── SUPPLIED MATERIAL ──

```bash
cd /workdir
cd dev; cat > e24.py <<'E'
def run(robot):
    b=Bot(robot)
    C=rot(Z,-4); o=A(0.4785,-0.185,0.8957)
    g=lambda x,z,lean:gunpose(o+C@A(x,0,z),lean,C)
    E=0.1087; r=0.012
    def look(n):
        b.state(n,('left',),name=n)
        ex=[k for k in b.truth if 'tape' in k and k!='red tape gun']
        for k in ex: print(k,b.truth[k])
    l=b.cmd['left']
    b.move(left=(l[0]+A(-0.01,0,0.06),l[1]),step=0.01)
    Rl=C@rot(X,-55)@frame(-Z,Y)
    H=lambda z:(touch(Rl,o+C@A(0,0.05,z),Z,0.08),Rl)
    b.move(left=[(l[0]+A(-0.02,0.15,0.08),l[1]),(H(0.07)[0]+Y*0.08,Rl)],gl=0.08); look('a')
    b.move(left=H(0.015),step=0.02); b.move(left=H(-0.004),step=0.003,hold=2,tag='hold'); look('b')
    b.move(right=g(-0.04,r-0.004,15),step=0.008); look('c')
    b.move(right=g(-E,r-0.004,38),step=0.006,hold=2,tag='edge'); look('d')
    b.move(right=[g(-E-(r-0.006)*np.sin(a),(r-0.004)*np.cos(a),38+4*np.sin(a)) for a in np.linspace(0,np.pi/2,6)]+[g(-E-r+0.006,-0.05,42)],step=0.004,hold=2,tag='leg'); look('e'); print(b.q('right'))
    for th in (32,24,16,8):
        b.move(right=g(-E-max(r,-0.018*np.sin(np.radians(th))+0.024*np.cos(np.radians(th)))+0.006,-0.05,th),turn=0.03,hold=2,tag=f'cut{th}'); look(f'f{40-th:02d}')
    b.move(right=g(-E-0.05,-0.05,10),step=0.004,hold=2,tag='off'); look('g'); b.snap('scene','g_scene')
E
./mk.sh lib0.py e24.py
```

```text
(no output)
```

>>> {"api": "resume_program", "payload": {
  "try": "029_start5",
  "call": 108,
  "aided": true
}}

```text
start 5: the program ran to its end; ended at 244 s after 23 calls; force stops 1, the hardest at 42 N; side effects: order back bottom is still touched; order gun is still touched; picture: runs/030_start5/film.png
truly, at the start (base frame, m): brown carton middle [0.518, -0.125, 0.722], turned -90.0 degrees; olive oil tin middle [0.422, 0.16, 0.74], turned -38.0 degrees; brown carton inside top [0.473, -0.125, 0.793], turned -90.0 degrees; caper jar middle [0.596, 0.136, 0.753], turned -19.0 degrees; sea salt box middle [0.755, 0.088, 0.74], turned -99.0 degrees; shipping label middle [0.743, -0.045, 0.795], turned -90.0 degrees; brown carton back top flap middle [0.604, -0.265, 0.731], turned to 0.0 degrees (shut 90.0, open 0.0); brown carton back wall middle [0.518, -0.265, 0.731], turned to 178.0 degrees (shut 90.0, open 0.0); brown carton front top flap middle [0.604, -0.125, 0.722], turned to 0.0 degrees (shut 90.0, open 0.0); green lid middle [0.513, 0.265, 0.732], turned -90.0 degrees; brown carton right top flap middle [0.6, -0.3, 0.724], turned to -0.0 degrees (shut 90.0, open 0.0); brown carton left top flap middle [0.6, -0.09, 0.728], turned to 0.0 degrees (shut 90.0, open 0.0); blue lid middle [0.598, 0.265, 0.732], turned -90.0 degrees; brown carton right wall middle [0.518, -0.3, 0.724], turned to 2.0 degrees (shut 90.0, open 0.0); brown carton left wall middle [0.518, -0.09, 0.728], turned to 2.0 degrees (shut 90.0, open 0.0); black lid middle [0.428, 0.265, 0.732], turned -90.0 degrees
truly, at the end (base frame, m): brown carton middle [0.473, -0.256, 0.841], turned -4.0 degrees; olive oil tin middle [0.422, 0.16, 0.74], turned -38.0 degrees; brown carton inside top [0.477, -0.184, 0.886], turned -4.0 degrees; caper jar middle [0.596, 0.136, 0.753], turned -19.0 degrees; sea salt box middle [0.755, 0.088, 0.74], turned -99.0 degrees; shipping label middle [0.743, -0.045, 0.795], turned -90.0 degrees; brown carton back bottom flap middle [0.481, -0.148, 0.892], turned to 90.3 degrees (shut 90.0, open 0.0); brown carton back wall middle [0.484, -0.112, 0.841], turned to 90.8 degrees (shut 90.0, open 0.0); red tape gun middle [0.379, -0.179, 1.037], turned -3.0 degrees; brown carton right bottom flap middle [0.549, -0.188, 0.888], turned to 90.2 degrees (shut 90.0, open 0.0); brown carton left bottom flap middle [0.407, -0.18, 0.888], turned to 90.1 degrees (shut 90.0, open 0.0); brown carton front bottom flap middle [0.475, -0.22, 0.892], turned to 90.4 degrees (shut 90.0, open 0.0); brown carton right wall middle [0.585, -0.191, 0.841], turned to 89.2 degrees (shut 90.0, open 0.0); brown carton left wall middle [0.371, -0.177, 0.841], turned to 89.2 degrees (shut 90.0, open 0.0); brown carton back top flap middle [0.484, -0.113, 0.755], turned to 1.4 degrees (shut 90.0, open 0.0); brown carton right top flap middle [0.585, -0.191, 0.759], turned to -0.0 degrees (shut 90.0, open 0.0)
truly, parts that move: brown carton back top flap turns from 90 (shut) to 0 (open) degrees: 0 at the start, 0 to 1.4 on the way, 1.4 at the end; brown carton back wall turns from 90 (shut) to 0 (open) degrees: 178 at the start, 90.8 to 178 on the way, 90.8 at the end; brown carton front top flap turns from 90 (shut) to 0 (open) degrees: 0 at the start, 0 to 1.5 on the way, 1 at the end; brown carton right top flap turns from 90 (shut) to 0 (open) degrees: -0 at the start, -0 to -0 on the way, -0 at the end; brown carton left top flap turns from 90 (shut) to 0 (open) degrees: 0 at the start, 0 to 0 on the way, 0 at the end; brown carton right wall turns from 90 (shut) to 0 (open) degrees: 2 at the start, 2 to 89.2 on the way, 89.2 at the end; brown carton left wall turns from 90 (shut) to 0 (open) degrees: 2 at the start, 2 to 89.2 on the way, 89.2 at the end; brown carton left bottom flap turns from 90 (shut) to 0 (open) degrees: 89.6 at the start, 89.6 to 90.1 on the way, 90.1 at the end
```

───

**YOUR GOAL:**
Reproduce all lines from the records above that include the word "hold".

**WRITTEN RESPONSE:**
    b.move(left=H(0.015),step=0.02); b.move(left=H(-0.004),step=0.003,hold=2,tag='hold'); look('b')
    b.move(right=g(-E,r-0.004,38),step=0.006,hold=2,tag='edge'); look('d')
    b.move(right=[g(-E-(r-0.006)*np.sin(a),(r-0.004)*np.cos(a),38+4*np.sin(a)) for a in np.linspace(0,np.pi/2,6)]+[g(-E-r+0.006,-0.05,42)],step=0.004,hold=2,tag='leg'); look('e'); print(b.q('right'))
        b.move(right=g(-E-max(r,-0.018*np.sin(np.radians(th))+0.024*np.cos(np.radians(th)))+0.006,-0.05,th),turn=0.03,hold=2,tag=f'cut{th}'); look(f'f{40-th:02d}')
    b.move(right=g(-E-0.05,-0.05,10),step=0.004,hold=2,tag='off'); look('g'); b.snap('scene','g_scene')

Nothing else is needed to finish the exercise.